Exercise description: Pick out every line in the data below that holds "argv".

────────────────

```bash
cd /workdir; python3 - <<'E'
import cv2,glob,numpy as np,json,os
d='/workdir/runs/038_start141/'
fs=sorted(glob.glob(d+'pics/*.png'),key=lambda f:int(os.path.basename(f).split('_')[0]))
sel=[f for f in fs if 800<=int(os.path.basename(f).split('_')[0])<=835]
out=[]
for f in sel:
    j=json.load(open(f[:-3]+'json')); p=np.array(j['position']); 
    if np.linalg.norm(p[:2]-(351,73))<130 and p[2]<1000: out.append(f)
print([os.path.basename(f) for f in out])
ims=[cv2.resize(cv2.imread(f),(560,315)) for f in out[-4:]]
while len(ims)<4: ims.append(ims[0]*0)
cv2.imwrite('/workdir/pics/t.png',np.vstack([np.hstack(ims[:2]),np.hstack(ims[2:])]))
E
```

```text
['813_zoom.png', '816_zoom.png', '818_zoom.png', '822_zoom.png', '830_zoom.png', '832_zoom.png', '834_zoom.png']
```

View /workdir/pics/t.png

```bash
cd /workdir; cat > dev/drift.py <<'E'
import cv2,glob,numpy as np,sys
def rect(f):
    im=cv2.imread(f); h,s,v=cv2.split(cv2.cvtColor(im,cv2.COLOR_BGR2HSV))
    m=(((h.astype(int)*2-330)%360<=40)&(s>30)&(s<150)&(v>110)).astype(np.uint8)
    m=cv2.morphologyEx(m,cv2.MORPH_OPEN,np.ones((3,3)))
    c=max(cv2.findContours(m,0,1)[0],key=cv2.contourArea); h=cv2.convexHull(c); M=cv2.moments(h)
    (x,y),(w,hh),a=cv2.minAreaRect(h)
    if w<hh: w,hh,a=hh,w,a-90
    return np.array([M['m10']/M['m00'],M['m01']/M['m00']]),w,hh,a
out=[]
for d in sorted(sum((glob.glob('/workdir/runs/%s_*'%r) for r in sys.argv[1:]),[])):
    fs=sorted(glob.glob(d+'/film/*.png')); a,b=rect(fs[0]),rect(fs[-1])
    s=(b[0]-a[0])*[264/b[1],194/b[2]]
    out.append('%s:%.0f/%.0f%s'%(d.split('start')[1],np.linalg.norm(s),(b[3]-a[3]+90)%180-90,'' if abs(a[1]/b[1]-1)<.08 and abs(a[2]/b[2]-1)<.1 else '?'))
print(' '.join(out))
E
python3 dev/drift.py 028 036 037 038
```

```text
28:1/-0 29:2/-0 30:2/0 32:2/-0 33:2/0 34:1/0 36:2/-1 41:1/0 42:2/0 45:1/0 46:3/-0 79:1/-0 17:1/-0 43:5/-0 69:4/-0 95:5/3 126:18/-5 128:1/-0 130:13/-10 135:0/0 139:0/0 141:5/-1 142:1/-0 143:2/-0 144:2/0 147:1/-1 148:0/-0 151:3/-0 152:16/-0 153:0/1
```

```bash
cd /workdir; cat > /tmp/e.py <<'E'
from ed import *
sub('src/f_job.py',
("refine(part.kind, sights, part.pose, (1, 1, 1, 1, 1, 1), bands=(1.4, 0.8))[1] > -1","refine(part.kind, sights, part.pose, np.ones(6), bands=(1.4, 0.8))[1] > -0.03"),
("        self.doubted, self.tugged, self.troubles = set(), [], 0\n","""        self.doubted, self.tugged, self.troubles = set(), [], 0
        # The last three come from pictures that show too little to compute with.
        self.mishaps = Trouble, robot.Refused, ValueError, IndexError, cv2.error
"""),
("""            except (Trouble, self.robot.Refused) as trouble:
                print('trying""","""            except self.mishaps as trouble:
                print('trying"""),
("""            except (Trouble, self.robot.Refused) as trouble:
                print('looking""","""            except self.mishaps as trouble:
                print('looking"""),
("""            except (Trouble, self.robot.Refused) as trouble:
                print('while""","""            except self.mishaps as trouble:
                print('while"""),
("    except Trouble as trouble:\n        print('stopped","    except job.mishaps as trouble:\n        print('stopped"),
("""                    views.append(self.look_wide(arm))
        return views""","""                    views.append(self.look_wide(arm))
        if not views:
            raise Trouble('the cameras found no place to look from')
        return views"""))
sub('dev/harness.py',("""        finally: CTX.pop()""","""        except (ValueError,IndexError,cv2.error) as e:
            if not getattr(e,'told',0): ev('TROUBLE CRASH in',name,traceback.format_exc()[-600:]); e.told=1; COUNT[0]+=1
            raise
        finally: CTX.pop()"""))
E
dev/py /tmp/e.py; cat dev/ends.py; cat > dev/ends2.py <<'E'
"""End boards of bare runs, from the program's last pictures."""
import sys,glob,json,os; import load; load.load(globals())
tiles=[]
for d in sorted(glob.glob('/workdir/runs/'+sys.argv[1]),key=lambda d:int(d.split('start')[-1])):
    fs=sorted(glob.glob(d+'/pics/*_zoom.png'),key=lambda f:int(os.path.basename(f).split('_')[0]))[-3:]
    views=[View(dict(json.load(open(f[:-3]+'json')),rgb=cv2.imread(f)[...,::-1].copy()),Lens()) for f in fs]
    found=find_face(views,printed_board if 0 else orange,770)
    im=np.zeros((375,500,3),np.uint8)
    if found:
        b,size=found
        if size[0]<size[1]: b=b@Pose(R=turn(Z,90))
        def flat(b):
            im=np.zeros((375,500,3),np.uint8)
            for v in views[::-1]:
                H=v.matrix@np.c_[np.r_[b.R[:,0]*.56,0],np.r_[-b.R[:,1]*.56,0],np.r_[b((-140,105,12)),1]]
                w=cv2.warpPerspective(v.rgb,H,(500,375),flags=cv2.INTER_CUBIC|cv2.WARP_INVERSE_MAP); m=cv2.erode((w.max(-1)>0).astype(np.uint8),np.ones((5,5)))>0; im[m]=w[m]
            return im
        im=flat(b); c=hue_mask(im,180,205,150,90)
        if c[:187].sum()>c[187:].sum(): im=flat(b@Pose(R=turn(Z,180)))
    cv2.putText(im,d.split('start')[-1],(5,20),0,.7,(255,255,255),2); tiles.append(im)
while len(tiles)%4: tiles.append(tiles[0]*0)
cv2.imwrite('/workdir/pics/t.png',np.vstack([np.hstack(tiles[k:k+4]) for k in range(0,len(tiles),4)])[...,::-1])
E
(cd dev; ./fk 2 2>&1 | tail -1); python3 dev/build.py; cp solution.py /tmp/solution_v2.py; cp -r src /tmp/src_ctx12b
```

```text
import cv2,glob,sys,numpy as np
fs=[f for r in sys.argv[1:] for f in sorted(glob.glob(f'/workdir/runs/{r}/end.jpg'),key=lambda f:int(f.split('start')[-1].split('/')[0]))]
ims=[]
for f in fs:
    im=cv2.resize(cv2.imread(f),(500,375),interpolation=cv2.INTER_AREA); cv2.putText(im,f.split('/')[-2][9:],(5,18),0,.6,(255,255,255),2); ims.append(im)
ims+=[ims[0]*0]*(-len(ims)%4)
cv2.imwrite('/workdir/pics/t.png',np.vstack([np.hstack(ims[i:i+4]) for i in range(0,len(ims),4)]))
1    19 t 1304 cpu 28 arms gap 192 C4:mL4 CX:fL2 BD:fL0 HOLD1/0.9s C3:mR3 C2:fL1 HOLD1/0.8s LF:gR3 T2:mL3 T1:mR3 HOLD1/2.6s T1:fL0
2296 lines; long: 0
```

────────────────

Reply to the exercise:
for d in sorted(sum((glob.glob('/workdir/runs/%s_*'%r) for r in sys.argv[1:]),[])):
for d in sorted(glob.glob('/workdir/runs/'+sys.argv[1]),key=lambda d:int(d.split('start')[-1])):
fs=[f for r in sys.argv[1:] for f in sorted(glob.glob(f'/workdir/runs/{r}/end.jpg'),key=lambda f:int(f.split('start')[-1].split('/')[0]))]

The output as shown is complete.